Data Organization and Storage

  • Prober can generate the following Data Objects:
    • Start Cycle object
      - marks the beginning of a cycle for a given destination list and records the set of probing options to be used in this cycle.
    • End Cycle object
      - marks the end of a cycle for a given destination list and is used by the Data Sorter to close off the file handler for this cycle.
    • IP Path object
      - stores the results of IP path discovery performed by the Prober.
    • MTU Path object
      - stores the results of MTU discovery performed by the Prober.

  • Prober writes all data objects sequentially into a single file. At a request from Data Client running on the central machine, Data Server on the monitor host directs the Prober's output to a new file, transfers the old file and deletes it. Data Client stores the trace data into a temporary file on the central host. Upon receiving the last trace from the Data Server, it closes this file and starts the Data Sorter. The Data Sorter sorts the individual traces into final files and finally removes the temporary file.

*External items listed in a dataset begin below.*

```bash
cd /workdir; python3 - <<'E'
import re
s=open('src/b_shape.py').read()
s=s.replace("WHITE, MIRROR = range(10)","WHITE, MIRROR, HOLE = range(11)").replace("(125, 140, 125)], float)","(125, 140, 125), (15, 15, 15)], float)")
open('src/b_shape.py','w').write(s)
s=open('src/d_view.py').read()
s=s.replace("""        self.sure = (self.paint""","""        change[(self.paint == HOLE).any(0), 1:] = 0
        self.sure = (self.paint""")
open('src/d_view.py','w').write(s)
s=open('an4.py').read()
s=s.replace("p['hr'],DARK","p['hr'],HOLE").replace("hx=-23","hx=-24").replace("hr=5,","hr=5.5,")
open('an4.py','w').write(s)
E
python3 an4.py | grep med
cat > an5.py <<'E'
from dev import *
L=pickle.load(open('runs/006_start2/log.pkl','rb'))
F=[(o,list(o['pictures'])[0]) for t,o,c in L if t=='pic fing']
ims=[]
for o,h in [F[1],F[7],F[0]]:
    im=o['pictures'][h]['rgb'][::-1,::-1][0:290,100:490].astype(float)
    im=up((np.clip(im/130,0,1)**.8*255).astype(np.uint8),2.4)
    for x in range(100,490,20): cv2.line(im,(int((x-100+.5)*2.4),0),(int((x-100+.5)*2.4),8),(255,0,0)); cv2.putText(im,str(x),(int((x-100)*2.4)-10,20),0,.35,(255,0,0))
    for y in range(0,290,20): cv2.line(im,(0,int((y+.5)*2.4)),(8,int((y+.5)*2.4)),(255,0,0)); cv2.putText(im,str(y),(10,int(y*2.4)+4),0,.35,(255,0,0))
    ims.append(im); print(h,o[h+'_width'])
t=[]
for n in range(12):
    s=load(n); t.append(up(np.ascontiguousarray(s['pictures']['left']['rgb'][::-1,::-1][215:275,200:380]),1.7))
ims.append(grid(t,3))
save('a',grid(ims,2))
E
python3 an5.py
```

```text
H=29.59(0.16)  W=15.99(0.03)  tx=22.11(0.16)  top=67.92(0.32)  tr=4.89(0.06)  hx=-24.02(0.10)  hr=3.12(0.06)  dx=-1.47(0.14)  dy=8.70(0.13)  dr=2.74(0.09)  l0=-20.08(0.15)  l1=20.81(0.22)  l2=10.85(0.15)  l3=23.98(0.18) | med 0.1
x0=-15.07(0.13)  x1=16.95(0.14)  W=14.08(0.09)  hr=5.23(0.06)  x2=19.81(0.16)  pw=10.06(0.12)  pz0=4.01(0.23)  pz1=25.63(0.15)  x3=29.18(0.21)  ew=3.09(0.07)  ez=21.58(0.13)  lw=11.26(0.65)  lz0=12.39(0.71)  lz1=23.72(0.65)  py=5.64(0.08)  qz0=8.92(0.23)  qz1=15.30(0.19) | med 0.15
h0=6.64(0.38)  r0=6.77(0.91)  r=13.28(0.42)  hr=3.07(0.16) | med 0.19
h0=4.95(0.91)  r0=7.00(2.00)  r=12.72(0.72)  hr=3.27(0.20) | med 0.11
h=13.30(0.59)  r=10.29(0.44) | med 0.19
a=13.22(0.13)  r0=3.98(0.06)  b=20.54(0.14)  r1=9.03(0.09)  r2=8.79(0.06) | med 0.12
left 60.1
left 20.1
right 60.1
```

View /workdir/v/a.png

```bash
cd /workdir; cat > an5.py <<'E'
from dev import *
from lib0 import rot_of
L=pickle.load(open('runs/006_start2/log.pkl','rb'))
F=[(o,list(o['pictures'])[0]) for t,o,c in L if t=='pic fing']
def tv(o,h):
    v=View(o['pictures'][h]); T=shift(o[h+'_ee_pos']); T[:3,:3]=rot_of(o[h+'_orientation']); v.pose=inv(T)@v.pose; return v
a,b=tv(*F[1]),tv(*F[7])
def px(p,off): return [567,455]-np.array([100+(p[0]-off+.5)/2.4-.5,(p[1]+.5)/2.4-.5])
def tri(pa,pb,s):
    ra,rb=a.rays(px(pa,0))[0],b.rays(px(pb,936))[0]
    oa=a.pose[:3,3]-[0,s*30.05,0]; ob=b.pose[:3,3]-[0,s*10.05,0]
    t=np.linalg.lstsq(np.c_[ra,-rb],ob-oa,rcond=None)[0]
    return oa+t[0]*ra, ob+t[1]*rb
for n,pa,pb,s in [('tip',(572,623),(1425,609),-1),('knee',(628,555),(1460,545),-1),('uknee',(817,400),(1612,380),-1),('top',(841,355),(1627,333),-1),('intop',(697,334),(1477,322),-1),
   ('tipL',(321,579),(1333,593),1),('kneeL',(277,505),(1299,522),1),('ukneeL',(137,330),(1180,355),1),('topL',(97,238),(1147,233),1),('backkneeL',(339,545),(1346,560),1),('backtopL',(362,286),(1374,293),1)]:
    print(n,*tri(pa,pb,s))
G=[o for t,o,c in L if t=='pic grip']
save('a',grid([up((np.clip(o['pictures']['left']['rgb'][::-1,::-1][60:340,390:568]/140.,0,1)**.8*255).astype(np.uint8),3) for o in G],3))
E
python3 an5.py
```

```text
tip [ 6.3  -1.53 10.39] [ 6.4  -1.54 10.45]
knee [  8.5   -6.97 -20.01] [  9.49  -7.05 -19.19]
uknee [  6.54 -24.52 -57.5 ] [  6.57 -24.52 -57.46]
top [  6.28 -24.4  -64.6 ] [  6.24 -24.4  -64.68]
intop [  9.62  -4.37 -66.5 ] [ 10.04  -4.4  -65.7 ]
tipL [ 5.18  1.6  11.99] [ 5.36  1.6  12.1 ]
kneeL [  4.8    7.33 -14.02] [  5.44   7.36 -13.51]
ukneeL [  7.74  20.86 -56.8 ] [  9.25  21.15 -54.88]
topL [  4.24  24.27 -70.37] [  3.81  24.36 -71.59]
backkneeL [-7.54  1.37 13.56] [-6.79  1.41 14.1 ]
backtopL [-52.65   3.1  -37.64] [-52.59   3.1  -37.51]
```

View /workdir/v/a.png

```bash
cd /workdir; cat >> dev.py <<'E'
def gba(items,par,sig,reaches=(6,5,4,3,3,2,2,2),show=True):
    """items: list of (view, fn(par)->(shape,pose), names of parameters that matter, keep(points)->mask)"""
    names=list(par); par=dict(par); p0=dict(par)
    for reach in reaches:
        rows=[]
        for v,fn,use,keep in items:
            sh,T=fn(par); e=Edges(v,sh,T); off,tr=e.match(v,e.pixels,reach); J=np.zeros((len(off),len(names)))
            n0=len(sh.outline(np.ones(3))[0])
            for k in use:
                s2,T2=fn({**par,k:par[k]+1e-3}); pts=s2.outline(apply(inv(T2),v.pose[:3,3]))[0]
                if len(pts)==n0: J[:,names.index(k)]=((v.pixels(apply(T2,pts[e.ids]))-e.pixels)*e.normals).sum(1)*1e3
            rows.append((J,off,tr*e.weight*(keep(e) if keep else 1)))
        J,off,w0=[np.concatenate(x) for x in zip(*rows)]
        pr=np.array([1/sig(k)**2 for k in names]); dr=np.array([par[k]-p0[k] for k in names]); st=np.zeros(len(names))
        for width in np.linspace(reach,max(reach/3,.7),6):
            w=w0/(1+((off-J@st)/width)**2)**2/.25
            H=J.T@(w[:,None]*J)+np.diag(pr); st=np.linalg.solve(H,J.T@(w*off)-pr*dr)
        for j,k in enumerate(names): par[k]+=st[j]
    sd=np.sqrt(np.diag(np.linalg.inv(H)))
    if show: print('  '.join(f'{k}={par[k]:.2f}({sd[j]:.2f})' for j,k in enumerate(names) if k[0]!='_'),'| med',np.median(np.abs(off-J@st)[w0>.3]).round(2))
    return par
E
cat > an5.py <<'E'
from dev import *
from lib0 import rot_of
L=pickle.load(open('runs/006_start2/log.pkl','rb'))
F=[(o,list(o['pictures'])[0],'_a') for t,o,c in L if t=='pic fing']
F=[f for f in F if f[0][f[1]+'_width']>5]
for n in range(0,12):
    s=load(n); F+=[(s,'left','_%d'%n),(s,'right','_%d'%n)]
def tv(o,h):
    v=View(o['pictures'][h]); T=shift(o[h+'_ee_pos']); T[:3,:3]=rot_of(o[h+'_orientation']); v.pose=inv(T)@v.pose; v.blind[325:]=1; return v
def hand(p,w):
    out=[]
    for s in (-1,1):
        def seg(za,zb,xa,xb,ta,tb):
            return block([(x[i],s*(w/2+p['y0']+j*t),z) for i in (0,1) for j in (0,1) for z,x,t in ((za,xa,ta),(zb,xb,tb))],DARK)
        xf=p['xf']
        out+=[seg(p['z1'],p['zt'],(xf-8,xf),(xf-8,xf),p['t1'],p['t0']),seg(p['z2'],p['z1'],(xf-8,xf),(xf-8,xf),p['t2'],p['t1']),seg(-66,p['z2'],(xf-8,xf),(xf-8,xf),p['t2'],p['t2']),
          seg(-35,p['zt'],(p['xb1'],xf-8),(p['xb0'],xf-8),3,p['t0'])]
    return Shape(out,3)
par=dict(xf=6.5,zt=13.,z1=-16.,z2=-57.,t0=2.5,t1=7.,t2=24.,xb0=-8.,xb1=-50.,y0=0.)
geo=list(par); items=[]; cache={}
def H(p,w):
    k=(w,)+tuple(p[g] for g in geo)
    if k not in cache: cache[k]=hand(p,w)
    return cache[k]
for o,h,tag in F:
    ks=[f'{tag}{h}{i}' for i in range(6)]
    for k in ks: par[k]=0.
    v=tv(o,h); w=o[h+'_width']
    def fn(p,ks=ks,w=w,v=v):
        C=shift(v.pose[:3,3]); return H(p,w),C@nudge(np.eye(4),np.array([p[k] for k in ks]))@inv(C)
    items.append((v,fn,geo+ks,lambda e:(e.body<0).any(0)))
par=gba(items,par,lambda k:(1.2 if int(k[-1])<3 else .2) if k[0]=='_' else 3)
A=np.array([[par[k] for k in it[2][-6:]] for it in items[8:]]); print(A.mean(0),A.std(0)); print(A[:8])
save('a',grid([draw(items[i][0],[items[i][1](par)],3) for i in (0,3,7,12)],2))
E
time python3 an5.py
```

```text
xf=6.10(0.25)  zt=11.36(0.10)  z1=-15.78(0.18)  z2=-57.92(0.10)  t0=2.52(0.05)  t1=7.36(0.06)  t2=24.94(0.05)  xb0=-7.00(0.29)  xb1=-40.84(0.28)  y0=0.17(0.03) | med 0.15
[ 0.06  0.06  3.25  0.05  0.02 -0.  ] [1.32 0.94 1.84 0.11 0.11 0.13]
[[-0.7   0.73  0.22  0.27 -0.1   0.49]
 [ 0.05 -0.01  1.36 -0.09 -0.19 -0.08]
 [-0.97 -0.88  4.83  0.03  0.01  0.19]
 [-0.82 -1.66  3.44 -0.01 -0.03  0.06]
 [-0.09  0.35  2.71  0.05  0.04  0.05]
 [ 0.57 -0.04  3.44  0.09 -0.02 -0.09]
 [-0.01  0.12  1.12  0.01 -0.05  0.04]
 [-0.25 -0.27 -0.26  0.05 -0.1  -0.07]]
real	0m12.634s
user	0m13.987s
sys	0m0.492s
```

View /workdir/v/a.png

  • In the final data archive, each data file stores one cycle of data for one destination list from one monitor if the cycle duration is less than 24 hours. Longer cycles are split into multiple files on 24 hour boundaries from the beginning of a cycle.
         Data directories have a format of <list>/<monitor>/<year>/<mon>/<day>
         Files are named as: <list>.<monitor>.<year><mon><day>.<CycleID><_nn>.warts
    The values of <year>, <mon>, and <day> are determined from the CycleID which is the timestamp of the start of the cycle. The <_nn> starts from <_00> and numbers 24 hour intervals since the beginning of the cycle.